Linux is a Unix-like computer operating system assembled under the model of free and open-source software development and distribution. Most Linux distributions, as collections of software based around the Linux kernel, typically provided through a package management system, provide complete LAMP setups through their packages. According to W3Techs in October 2013, 58.5% of web server market share is shared between Debian and Ubuntu, while RHEL, Fedora and CentOS together shared 37.3%.

=== Apache ===

The role of LAMP's web server has been traditionally supplied by Apache, and has since included other web servers such as nginx.

Apache is developed and maintained by an open community of developers under the auspices of the Apache Software Foundation. Released under the Apache License, Apache is open-source software. A wide variety of features are supported, and many of them are implemented as compiled modules which extend the core functionality of Apache. These can range from server-side programming language support to authentication.

=== MySQL and database alternatives ===

MySQL's original role as the LAMP's relational database management system has since been alternately provisioned by others like PostgreSQL, MariaDB (a community-developed fork of MySQL developed by its original developers), and even NoSQL databases like MongoDB.

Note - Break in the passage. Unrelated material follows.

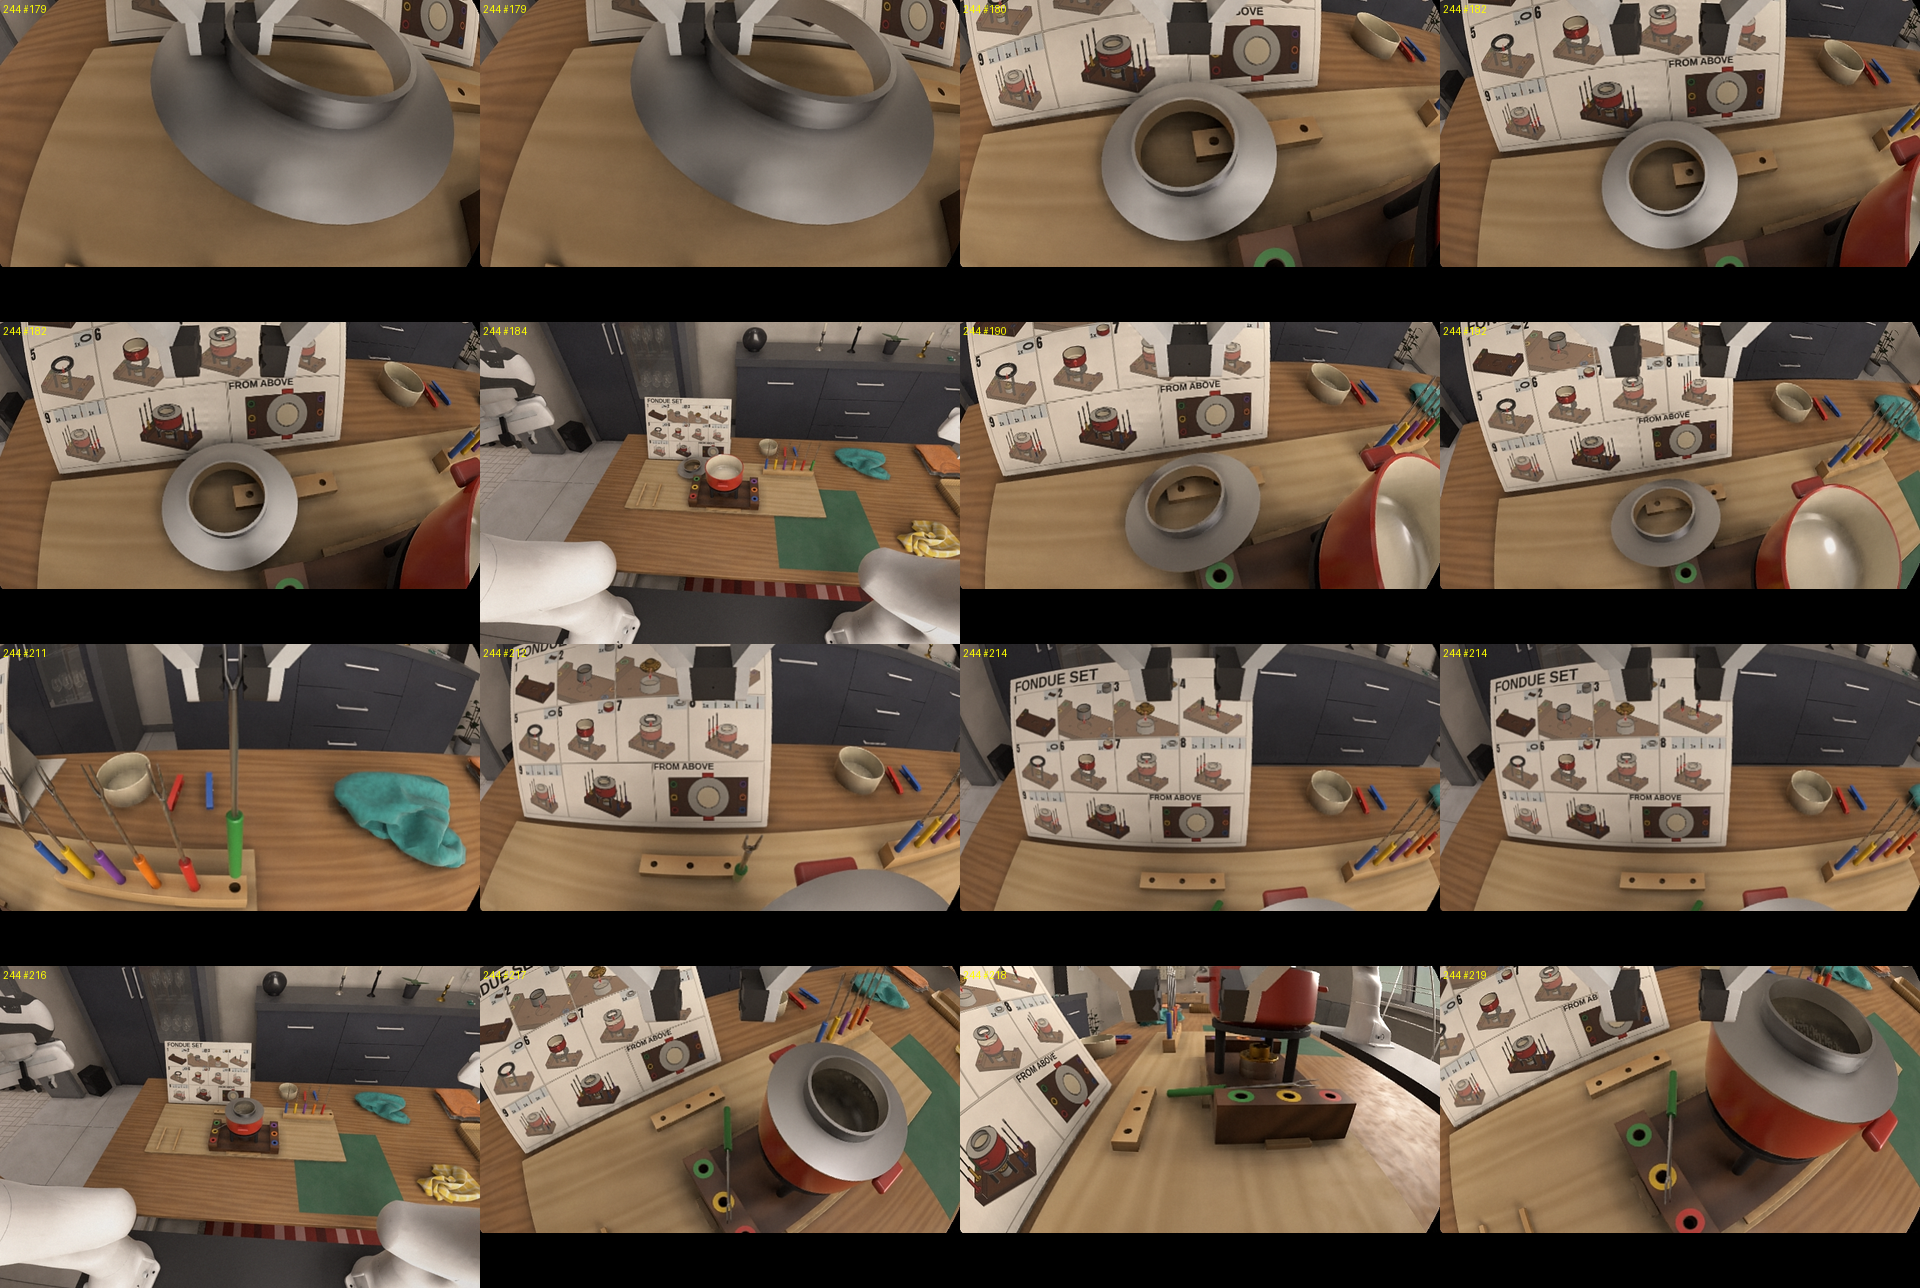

MySQL is a multithreaded, multi-user, SQL database management system, acquired by Sun Microsystems in 2008, which was then acquired by Oracle Corporation in 2010. Since its early years, the MySQL team has made its source code available under the terms of the GNU General Public License, as well as under a variety of proprietary agreements.

PostgreSQL is also an ACID-compliant object-relational database management system developed by PostgreSQL Global Development Group.

MongoDB is a NoSQL database that eschews the traditional relational database structure in favor of JSON-like documents with dynamic schemas (calling the format BSON), making the integration of data in certain types of applications easier and faster.

=== PHP and alternatives ===

PHP's role as the LAMP's application programming language has also been performed by other languages such as Perl and Python.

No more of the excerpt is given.